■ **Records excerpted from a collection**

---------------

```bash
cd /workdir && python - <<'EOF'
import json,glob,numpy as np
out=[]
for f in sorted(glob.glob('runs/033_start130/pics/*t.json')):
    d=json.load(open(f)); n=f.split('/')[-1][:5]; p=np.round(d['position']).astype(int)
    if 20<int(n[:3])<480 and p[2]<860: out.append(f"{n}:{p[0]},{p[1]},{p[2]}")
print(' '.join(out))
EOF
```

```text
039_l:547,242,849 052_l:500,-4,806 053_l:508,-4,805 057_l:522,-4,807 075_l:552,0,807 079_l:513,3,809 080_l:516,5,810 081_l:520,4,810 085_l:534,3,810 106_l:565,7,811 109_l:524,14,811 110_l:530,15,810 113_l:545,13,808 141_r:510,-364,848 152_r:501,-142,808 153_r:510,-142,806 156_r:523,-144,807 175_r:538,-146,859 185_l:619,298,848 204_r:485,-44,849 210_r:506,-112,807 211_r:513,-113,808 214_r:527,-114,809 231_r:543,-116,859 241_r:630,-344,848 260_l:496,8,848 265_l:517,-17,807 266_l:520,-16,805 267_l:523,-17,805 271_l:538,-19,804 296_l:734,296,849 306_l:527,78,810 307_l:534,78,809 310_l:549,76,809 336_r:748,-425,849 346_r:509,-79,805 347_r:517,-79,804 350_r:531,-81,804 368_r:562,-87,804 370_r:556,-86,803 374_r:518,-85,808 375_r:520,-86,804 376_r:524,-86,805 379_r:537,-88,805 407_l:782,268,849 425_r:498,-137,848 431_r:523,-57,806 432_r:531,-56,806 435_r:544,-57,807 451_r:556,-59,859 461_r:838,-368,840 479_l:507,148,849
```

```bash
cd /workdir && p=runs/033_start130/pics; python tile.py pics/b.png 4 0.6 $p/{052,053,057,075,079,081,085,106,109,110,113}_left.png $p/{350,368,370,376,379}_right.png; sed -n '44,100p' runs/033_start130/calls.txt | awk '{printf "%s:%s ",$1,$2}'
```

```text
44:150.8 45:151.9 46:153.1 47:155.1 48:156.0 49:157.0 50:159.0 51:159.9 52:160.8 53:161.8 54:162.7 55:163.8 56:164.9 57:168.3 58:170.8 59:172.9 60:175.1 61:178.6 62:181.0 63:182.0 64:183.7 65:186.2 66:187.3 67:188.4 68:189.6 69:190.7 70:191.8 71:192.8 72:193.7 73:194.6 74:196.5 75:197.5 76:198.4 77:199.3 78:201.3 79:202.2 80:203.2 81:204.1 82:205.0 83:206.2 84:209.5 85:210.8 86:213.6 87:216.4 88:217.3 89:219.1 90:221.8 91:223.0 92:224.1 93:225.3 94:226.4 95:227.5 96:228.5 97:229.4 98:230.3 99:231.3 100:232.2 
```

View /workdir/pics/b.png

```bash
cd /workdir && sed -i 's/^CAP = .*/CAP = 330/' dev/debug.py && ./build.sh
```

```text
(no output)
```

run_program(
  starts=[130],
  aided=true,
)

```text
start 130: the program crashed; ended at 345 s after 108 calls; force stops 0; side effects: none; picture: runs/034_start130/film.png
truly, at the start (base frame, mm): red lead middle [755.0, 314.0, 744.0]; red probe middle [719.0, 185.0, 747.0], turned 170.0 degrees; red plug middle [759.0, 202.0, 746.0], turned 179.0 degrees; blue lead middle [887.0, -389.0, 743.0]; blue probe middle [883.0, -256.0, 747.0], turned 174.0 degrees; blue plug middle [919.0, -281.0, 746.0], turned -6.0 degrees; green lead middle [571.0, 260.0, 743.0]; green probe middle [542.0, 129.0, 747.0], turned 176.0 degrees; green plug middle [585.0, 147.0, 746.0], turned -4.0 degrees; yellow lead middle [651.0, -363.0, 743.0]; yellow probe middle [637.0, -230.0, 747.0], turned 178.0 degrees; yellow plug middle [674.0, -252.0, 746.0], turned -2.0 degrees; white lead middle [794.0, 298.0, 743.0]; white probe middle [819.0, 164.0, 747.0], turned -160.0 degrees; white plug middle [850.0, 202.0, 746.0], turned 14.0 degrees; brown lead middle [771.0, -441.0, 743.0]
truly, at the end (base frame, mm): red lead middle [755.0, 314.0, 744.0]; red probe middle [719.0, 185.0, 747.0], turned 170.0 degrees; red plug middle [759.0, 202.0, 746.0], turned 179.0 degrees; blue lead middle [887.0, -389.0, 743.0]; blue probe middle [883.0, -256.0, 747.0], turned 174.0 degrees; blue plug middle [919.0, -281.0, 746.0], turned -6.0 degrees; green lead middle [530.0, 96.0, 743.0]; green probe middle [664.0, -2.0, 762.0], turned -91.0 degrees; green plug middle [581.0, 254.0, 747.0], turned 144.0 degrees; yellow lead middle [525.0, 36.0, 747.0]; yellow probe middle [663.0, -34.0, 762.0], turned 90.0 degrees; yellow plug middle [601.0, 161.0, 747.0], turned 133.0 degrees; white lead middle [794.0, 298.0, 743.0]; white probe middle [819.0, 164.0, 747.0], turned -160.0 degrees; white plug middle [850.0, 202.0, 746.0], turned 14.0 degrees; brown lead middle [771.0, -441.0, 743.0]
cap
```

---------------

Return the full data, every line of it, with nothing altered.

```bash
cd /workdir && python - <<'EOF'
import json,glob,numpy as np
out=[]
for f in sorted(glob.glob('runs/033_start130/pics/*t.json')):
    d=json.load(open(f)); n=f.split('/')[-1][:5]; p=np.round(d['position']).astype(int)
    if 20<int(n[:3])<480 and p[2]<860: out.append(f"{n}:{p[0]},{p[1]},{p[2]}")
print(' '.join(out))
EOF
```

```text
039_l:547,242,849 052_l:500,-4,806 053_l:508,-4,805 057_l:522,-4,807 075_l:552,0,807 079_l:513,3,809 080_l:516,5,810 081_l:520,4,810 085_l:534,3,810 106_l:565,7,811 109_l:524,14,811 110_l:530,15,810 113_l:545,13,808 141_r:510,-364,848 152_r:501,-142,808 153_r:510,-142,806 156_r:523,-144,807 175_r:538,-146,859 185_l:619,298,848 204_r:485,-44,849 210_r:506,-112,807 211_r:513,-113,808 214_r:527,-114,809 231_r:543,-116,859 241_r:630,-344,848 260_l:496,8,848 265_l:517,-17,807 266_l:520,-16,805 267_l:523,-17,805 271_l:538,-19,804 296_l:734,296,849 306_l:527,78,810 307_l:534,78,809 310_l:549,76,809 336_r:748,-425,849 346_r:509,-79,805 347_r:517,-79,804 350_r:531,-81,804 368_r:562,-87,804 370_r:556,-86,803 374_r:518,-85,808 375_r:520,-86,804 376_r:524,-86,805 379_r:537,-88,805 407_l:782,268,849 425_r:498,-137,848 431_r:523,-57,806 432_r:531,-56,806 435_r:544,-57,807 451_r:556,-59,859 461_r:838,-368,840 479_l:507,148,849
```

```bash
cd /workdir && p=runs/033_start130/pics; python tile.py pics/b.png 4 0.6 $p/{052,053,057,075,079,081,085,106,109,110,113}_left.png $p/{350,368,370,376,379}_right.png; sed -n '44,100p' runs/033_start130/calls.txt | awk '{printf "%s:%s ",$1,$2}'
```

```text
44:150.8 45:151.9 46:153.1 47:155.1 48:156.0 49:157.0 50:159.0 51:159.9 52:160.8 53:161.8 54:162.7 55:163.8 56:164.9 57:168.3 58:170.8 59:172.9 60:175.1 61:178.6 62:181.0 63:182.0 64:183.7 65:186.2 66:187.3 67:188.4 68:189.6 69:190.7 70:191.8 71:192.8 72:193.7 73:194.6 74:196.5 75:197.5 76:198.4 77:199.3 78:201.3 79:202.2 80:203.2 81:204.1 82:205.0 83:206.2 84:209.5 85:210.8 86:213.6 87:216.4 88:217.3 89:219.1 90:221.8 91:223.0 92:224.1 93:225.3 94:226.4 95:227.5 96:228.5 97:229.4 98:230.3 99:231.3 100:232.2 
```

View /workdir/pics/b.png

```bash
cd /workdir && sed -i 's/^CAP = .*/CAP = 330/' dev/debug.py && ./build.sh
```

```text
(no output)
```

run_program(
  starts=[130],
  aided=true,
)

```text
start 130: the program crashed; ended at 345 s after 108 calls; force stops 0; side effects: none; picture: runs/034_start130/film.png
truly, at the start (base frame, mm): red lead middle [755.0, 314.0, 744.0]; red probe middle [719.0, 185.0, 747.0], turned 170.0 degrees; red plug middle [759.0, 202.0, 746.0], turned 179.0 degrees; blue lead middle [887.0, -389.0, 743.0]; blue probe middle [883.0, -256.0, 747.0], turned 174.0 degrees; blue plug middle [919.0, -281.0, 746.0], turned -6.0 degrees; green lead middle [571.0, 260.0, 743.0]; green probe middle [542.0, 129.0, 747.0], turned 176.0 degrees; green plug middle [585.0, 147.0, 746.0], turned -4.0 degrees; yellow lead middle [651.0, -363.0, 743.0]; yellow probe middle [637.0, -230.0, 747.0], turned 178.0 degrees; yellow plug middle [674.0, -252.0, 746.0], turned -2.0 degrees; white lead middle [794.0, 298.0, 743.0]; white probe middle [819.0, 164.0, 747.0], turned -160.0 degrees; white plug middle [850.0, 202.0, 746.0], turned 14.0 degrees; brown lead middle [771.0, -441.0, 743.0]
truly, at the end (base frame, mm): red lead middle [755.0, 314.0, 744.0]; red probe middle [719.0, 185.0, 747.0], turned 170.0 degrees; red plug middle [759.0, 202.0, 746.0], turned 179.0 degrees; blue lead middle [887.0, -389.0, 743.0]; blue probe middle [883.0, -256.0, 747.0], turned 174.0 degrees; blue plug middle [919.0, -281.0, 746.0], turned -6.0 degrees; green lead middle [530.0, 96.0, 743.0]; green probe middle [664.0, -2.0, 762.0], turned -91.0 degrees; green plug middle [581.0, 254.0, 747.0], turned 144.0 degrees; yellow lead middle [525.0, 36.0, 747.0]; yellow probe middle [663.0, -34.0, 762.0], turned 90.0 degrees; yellow plug middle [601.0, 161.0, 747.0], turned 133.0 degrees; white lead middle [794.0, 298.0, 743.0]; white probe middle [819.0, 164.0, 747.0], turned -160.0 degrees; white plug middle [850.0, 202.0, 746.0], turned 14.0 degrees; brown lead middle [771.0, -441.0, 743.0]
cap
```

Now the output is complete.